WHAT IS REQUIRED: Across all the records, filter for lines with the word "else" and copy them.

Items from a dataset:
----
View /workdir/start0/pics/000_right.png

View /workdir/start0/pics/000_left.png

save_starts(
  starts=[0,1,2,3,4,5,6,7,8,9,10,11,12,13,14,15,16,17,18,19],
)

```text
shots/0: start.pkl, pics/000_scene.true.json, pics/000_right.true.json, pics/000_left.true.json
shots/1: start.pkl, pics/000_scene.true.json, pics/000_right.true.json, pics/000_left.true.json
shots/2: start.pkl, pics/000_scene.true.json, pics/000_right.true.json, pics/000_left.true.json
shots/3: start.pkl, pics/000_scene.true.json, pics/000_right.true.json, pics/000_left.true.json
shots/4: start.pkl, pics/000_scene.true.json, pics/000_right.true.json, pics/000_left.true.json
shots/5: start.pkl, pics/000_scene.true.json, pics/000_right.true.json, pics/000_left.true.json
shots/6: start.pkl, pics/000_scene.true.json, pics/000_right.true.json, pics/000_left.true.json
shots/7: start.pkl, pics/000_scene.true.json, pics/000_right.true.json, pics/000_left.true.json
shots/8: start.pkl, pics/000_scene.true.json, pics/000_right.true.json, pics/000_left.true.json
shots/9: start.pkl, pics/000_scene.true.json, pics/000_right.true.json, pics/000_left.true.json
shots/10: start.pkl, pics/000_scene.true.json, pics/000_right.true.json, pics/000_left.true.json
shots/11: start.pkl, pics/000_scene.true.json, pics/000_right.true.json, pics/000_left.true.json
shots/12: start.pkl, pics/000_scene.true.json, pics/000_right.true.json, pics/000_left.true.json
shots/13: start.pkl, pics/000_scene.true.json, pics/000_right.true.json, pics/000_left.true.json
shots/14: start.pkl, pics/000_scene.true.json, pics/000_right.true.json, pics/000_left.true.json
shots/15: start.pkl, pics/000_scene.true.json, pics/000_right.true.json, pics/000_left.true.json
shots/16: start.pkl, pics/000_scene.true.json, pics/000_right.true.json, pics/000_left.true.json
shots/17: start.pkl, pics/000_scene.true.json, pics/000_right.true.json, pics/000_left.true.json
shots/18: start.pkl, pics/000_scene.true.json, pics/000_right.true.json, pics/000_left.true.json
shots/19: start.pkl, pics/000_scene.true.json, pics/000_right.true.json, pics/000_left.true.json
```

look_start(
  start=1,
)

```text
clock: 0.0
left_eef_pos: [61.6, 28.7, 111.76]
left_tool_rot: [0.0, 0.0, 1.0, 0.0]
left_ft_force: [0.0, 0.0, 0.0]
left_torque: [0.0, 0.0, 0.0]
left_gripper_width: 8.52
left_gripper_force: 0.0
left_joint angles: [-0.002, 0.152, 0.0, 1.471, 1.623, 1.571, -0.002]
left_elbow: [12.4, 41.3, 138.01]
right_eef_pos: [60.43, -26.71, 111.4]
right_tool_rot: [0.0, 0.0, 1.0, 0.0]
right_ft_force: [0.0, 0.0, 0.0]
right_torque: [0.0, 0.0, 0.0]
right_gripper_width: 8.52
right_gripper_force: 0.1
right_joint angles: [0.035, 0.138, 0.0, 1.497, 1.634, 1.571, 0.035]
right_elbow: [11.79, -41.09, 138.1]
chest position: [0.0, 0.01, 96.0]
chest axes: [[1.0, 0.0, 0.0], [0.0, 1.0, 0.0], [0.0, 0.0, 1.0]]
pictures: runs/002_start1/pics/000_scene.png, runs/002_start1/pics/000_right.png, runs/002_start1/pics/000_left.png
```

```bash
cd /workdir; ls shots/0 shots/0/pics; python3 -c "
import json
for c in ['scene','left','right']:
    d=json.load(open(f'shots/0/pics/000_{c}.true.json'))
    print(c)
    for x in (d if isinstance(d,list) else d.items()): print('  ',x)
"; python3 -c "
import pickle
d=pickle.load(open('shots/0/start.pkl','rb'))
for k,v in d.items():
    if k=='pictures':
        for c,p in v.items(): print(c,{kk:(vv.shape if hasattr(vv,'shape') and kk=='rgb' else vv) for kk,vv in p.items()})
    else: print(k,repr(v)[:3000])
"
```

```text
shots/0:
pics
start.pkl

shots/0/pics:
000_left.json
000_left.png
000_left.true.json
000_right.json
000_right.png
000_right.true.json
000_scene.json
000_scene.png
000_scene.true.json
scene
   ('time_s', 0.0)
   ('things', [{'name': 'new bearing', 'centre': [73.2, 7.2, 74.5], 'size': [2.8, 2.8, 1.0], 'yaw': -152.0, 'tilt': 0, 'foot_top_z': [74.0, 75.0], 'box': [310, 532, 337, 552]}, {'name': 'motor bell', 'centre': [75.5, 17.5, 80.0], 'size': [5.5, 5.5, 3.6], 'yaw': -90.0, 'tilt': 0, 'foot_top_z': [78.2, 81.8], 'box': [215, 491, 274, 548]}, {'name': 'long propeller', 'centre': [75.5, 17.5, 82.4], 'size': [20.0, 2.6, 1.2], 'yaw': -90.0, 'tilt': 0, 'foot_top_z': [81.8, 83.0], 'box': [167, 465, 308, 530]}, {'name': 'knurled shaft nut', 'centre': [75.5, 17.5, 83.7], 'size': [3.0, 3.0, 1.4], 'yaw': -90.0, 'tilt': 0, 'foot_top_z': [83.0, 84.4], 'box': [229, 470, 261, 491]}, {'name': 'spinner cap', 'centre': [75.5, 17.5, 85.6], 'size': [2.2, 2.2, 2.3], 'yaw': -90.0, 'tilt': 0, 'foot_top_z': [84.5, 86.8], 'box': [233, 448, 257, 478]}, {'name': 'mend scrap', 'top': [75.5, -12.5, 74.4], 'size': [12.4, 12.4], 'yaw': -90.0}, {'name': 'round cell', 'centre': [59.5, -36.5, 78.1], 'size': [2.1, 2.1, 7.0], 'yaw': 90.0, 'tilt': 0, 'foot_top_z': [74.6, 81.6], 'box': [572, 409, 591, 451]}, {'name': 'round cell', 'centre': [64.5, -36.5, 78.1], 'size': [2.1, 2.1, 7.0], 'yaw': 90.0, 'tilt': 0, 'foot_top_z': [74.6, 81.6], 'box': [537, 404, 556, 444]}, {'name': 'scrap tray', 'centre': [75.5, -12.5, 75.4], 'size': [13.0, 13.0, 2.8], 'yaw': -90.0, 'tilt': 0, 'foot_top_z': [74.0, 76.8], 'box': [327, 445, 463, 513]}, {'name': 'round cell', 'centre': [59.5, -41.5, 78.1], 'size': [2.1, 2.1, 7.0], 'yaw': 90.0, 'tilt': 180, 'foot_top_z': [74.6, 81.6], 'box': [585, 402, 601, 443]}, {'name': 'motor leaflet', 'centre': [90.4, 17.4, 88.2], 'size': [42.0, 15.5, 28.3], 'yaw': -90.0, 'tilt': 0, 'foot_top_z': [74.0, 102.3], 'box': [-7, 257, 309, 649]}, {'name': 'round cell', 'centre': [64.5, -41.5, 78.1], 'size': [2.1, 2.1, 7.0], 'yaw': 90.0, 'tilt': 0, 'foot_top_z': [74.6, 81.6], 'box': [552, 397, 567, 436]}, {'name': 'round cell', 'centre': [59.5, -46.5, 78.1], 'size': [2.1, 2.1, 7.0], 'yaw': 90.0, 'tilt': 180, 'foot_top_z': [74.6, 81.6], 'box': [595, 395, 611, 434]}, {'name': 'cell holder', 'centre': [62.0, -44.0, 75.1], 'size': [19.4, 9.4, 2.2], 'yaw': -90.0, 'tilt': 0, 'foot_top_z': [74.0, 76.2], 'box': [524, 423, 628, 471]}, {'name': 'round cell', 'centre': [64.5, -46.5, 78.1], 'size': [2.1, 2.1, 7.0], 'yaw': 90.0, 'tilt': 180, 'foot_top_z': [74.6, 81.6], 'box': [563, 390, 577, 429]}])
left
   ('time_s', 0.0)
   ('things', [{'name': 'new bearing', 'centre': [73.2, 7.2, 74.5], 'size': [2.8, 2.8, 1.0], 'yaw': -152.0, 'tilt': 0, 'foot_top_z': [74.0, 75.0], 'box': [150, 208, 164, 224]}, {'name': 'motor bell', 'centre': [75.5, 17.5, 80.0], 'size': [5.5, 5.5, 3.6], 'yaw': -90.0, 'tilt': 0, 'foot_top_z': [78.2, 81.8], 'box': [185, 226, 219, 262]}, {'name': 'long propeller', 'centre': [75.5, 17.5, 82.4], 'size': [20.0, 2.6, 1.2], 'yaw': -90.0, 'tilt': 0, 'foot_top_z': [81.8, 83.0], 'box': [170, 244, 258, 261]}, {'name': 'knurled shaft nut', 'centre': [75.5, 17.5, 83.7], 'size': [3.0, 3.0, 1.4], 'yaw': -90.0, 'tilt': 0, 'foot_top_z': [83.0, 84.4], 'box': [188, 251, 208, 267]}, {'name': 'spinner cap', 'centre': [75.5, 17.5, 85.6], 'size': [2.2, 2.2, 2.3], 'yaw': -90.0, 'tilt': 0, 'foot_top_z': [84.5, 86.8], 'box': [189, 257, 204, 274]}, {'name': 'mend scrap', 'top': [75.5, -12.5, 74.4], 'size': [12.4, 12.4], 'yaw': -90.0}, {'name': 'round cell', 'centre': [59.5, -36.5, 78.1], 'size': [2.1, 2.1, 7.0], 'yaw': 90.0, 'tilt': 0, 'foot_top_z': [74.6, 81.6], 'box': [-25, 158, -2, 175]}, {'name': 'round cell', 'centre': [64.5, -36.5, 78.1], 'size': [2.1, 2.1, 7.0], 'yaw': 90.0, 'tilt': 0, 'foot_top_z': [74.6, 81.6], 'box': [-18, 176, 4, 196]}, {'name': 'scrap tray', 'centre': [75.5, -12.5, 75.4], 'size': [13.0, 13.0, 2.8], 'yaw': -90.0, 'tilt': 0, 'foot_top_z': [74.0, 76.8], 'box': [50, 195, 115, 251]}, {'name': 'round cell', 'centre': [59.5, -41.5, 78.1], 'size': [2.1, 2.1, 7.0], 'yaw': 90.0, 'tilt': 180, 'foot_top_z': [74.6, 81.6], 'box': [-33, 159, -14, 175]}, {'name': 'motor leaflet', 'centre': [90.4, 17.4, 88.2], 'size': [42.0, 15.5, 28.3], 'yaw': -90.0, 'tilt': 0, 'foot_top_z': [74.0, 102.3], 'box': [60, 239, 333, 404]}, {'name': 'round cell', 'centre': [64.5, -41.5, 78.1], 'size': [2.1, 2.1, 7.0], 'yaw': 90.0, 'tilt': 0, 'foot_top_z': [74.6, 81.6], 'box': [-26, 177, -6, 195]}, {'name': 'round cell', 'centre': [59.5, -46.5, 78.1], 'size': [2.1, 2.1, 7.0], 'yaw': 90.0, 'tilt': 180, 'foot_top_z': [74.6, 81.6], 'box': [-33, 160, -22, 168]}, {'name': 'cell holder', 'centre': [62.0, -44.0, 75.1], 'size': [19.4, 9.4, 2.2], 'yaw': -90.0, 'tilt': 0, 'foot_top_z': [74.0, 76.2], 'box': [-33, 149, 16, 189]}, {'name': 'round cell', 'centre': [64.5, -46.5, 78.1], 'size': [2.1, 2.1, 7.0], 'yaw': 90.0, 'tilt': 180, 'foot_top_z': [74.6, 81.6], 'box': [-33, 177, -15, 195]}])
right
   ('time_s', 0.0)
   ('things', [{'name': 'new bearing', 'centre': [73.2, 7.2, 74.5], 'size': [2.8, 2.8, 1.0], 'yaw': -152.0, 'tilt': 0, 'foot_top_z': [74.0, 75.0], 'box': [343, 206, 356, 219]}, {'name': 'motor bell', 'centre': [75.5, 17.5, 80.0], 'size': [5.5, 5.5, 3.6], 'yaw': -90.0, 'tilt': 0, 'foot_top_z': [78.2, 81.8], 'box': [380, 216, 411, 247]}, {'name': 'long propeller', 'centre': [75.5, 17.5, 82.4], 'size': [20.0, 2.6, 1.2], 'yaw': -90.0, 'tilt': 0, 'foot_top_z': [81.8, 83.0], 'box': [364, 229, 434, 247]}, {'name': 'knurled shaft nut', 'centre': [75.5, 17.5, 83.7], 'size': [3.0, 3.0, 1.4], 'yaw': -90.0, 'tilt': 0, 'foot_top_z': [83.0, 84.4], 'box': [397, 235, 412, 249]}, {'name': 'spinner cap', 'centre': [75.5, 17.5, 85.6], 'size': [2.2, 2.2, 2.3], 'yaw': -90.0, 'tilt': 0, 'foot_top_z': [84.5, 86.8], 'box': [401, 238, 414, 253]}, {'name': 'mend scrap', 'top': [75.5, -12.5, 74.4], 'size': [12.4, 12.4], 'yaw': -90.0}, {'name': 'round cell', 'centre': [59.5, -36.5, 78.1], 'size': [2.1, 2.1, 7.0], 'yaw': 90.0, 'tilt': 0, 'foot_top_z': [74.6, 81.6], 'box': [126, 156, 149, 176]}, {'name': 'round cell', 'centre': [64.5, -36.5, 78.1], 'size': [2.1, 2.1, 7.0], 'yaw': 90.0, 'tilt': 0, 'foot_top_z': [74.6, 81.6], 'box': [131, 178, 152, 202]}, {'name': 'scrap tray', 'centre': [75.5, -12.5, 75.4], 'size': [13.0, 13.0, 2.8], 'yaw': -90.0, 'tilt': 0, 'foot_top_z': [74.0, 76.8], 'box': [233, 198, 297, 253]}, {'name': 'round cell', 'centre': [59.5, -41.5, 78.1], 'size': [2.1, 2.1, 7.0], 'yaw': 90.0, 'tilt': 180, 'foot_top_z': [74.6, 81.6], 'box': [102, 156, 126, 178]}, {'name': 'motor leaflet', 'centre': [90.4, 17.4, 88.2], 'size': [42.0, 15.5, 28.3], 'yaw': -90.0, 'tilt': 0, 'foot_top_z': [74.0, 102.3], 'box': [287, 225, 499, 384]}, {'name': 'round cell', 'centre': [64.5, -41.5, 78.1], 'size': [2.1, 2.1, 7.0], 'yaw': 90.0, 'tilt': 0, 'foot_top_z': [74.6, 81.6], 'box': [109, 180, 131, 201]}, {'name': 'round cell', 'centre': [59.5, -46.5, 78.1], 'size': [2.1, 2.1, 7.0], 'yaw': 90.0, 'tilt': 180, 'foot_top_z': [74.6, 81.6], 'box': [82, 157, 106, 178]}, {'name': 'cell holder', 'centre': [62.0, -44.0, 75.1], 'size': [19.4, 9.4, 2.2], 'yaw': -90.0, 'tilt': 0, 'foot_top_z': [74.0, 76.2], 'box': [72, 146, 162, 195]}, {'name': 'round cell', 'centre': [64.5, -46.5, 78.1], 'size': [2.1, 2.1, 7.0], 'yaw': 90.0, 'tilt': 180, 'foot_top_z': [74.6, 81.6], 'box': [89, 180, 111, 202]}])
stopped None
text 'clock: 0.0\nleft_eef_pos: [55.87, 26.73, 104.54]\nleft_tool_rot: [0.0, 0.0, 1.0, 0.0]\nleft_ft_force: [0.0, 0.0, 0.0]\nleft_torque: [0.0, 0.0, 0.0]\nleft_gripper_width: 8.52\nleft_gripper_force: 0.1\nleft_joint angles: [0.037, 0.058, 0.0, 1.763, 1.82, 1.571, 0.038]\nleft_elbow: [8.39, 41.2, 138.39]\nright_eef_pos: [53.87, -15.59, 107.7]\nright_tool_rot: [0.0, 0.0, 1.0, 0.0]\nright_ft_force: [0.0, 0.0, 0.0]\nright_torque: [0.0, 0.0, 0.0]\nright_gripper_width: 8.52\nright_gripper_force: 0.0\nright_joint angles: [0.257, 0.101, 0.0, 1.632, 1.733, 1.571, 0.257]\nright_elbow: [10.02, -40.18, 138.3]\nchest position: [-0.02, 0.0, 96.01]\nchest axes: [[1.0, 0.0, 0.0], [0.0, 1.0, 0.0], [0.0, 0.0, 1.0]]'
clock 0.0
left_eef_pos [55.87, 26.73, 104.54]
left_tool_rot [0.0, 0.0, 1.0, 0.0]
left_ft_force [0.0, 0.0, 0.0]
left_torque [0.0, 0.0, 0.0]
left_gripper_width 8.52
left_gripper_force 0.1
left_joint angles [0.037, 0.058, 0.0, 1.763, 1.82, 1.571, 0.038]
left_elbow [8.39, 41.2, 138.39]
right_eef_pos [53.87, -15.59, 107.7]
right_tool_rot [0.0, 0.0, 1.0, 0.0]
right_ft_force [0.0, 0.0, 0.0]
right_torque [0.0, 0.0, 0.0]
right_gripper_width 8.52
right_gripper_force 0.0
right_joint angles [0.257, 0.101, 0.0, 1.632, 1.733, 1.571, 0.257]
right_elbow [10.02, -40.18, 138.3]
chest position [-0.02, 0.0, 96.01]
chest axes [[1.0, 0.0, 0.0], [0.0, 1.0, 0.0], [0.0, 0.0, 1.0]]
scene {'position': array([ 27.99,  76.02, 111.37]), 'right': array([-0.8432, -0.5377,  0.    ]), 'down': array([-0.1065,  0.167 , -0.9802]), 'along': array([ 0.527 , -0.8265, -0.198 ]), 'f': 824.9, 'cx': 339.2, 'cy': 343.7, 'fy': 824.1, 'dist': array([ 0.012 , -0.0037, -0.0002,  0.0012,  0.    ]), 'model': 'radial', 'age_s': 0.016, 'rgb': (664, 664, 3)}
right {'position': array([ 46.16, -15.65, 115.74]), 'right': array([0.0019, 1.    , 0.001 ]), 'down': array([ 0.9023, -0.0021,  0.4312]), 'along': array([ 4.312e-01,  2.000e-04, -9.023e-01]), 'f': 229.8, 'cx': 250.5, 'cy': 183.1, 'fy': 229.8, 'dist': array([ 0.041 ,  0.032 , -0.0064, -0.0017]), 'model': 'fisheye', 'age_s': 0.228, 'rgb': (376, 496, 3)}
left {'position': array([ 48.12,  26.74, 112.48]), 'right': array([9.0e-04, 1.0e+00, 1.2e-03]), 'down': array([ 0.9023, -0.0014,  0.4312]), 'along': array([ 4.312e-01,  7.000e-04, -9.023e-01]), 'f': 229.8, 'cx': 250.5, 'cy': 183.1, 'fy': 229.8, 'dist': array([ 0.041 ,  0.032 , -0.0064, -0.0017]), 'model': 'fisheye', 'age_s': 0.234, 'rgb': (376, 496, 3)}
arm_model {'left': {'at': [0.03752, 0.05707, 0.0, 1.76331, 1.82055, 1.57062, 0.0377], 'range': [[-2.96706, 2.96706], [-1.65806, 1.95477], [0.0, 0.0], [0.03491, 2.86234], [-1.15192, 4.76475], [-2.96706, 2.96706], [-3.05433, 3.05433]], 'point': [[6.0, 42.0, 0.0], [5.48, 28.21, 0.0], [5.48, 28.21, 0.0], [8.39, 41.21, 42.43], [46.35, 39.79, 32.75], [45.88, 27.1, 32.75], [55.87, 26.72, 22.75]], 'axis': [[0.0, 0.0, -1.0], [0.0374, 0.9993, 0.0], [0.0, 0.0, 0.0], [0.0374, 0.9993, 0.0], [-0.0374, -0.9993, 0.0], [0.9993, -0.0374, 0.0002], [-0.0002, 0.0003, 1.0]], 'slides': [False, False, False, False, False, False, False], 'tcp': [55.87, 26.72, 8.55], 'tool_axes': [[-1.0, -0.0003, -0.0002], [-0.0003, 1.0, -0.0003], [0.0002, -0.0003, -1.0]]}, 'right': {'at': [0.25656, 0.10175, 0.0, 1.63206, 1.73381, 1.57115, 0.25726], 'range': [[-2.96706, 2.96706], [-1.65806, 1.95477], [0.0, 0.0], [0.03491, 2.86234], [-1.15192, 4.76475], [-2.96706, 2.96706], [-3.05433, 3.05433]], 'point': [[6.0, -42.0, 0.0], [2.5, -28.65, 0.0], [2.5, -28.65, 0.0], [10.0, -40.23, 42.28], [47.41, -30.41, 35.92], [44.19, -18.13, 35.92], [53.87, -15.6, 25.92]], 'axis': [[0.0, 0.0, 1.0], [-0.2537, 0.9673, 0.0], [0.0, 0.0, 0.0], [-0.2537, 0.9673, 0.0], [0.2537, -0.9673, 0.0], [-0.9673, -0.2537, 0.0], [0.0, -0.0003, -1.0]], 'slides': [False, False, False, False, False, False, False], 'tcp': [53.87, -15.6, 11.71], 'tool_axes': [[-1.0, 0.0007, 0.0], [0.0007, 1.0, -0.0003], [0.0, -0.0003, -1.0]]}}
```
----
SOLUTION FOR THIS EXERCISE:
    for x in (d if isinstance(d,list) else d.items()): print('  ',x)
        for c,p in v.items(): print(c,{kk:(vv.shape if hasattr(vv,'shape') and kk=='rgb' else vv) for kk,vv in p.items()})
    else: print(k,repr(v)[:3000])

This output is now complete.